Headley, is accused of being the lead operative in a loose-knit group of militants plotting revenge against a Danish newspaper that published cartoons of the Prophet Muhammad. Accused co-conspirator, Tahawwur Hussain Rana, who was born in Pakistan, is a citizen of Canada and runs businesses in Chicago.
The men, who became close friends in a military academy outside Islamabad, were arrested last month in Chicago. Since then, the investigation has widened beyond Chicago and Copenhagen.
The authorities have learned more, with cooperation from Headley, about the two men's network of contacts with known terrorist groups, including al-Qaeda and Lashkar-e-Taeba, a Pakistani militant group, as well as officials in the Pakistani government and military, the Times said.
United States and Indian investigators are also looking closely into whether the two Chicago men, who travelled to Mumbai before the deadly assault there last November, may have been involved in the plot.
Headley, 49, and Rana, 48, stand out from the young, poor extremists from fundamentalist Islamic schools who strike targets in or close to their homelands, the times noted.
Instead, their privileged backgrounds, extensive travel and bouts of culture shock make them more like Khalid Shaikh Mohammed, the self-proclaimed architect of the Sep 11,2001 attacks, who attended college in the US, and Mohammed Atta, one of the lead hijackers.
In 1998, Gilani, then 38, was convicted of conspiring to smuggle heroin into the country from Pakistan, the Times said. In 2006, he changed his name to David Headley, apparently to make border crossings between the US and other countries easier, court documents say.
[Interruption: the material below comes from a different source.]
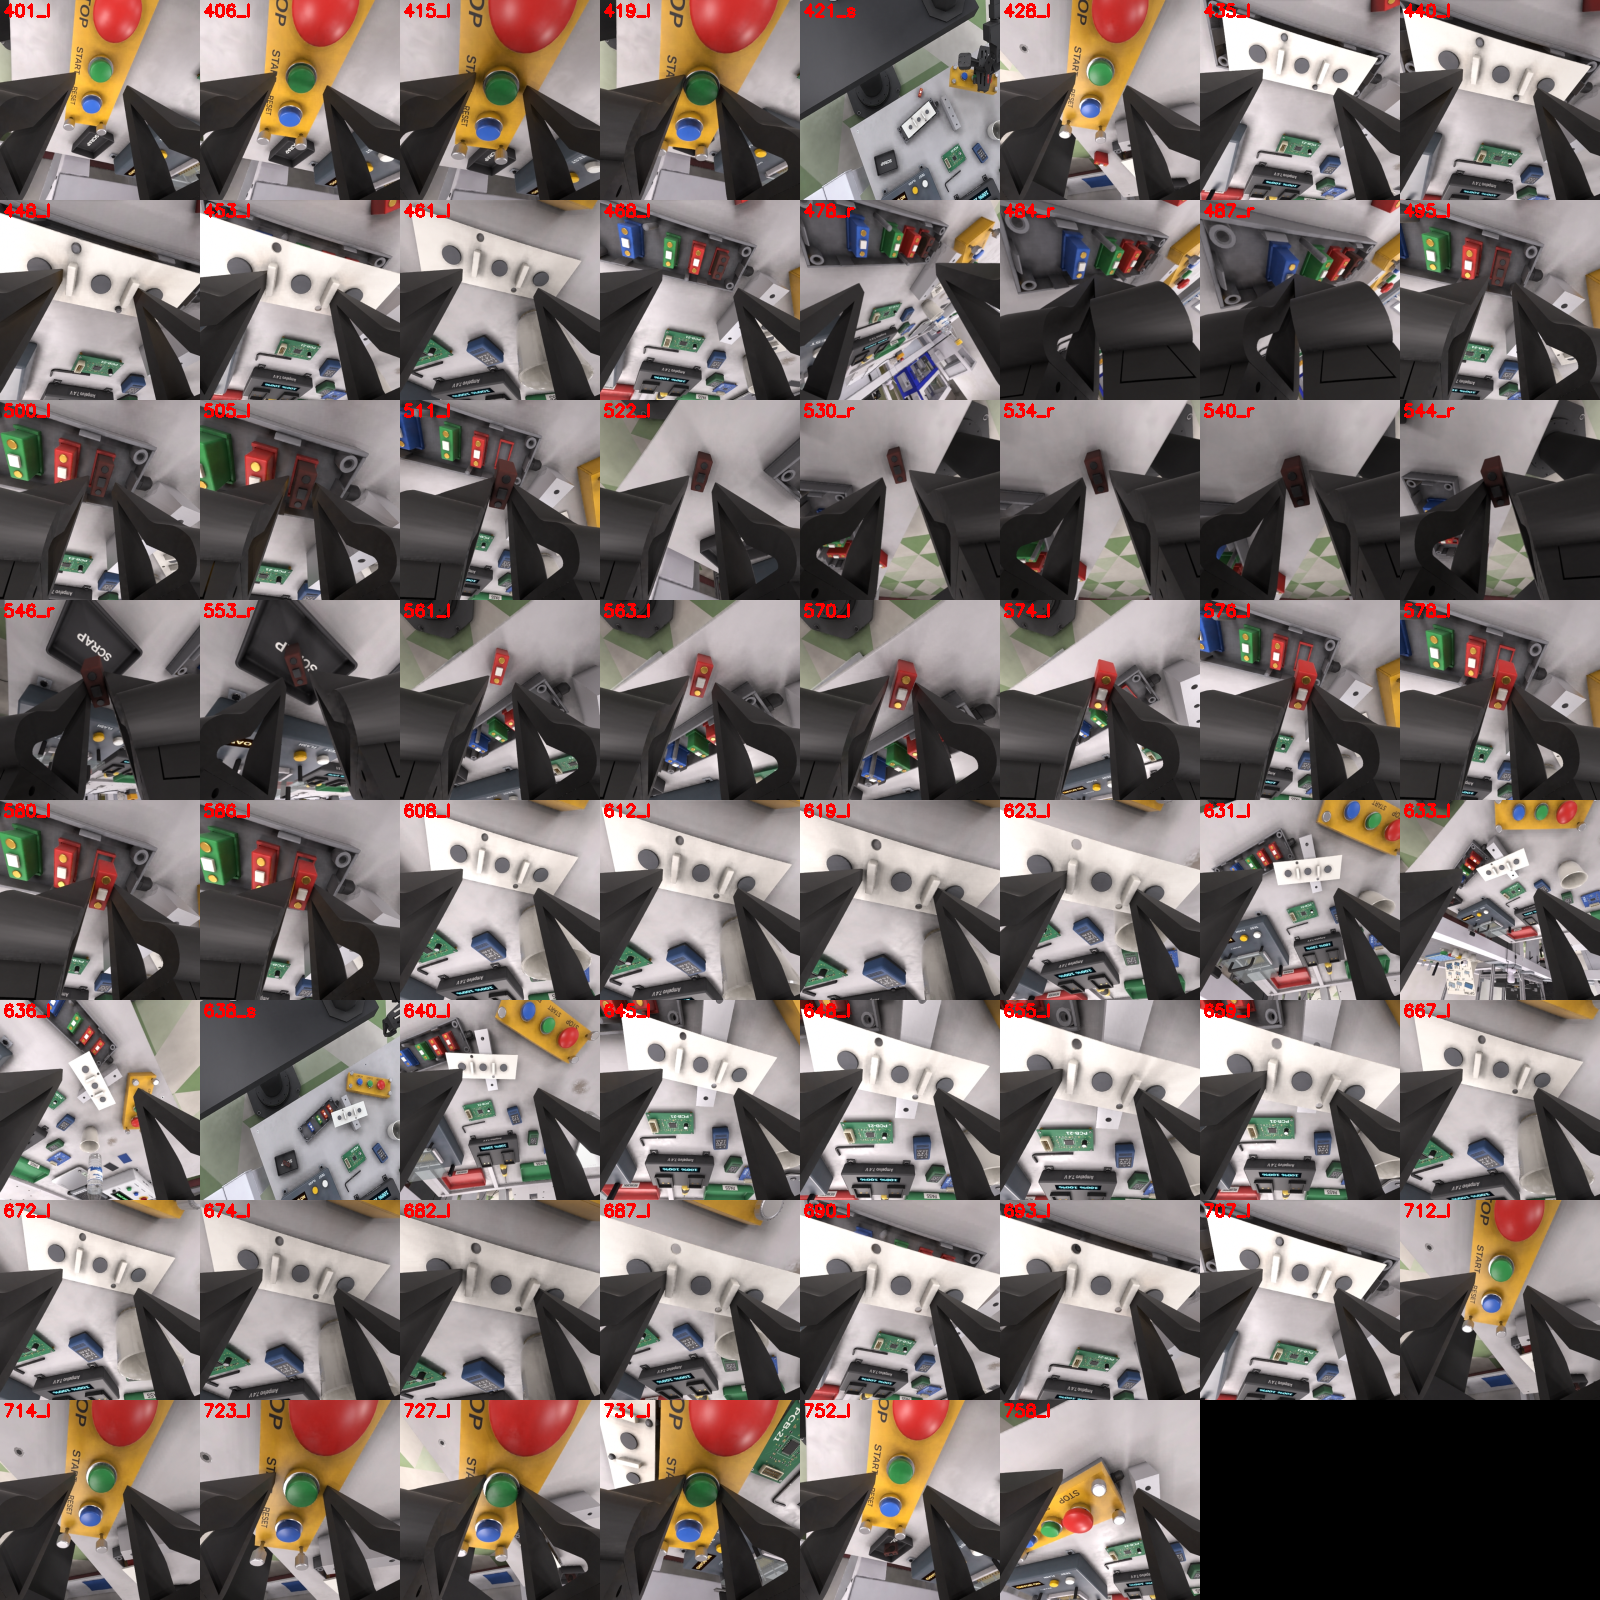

Headley also shifted to Chicago where he claimed to work for Rana's immigration agency.
E-mail messages of his show that Headley stayed in regular contact with classmates from the military high school he attended in Pakistan, often engaging in impassioned debates about politics and Islam, the Times said.
Earlier this year, Headley complained about "NATO criminal vermin dropping 22,000 lbs bombs on unsuspecting, unarmed Afghan villagers" or "napalming southeast Asian farmers." Writing about Pakistan's chief enemy, he said, "We will retaliate against India."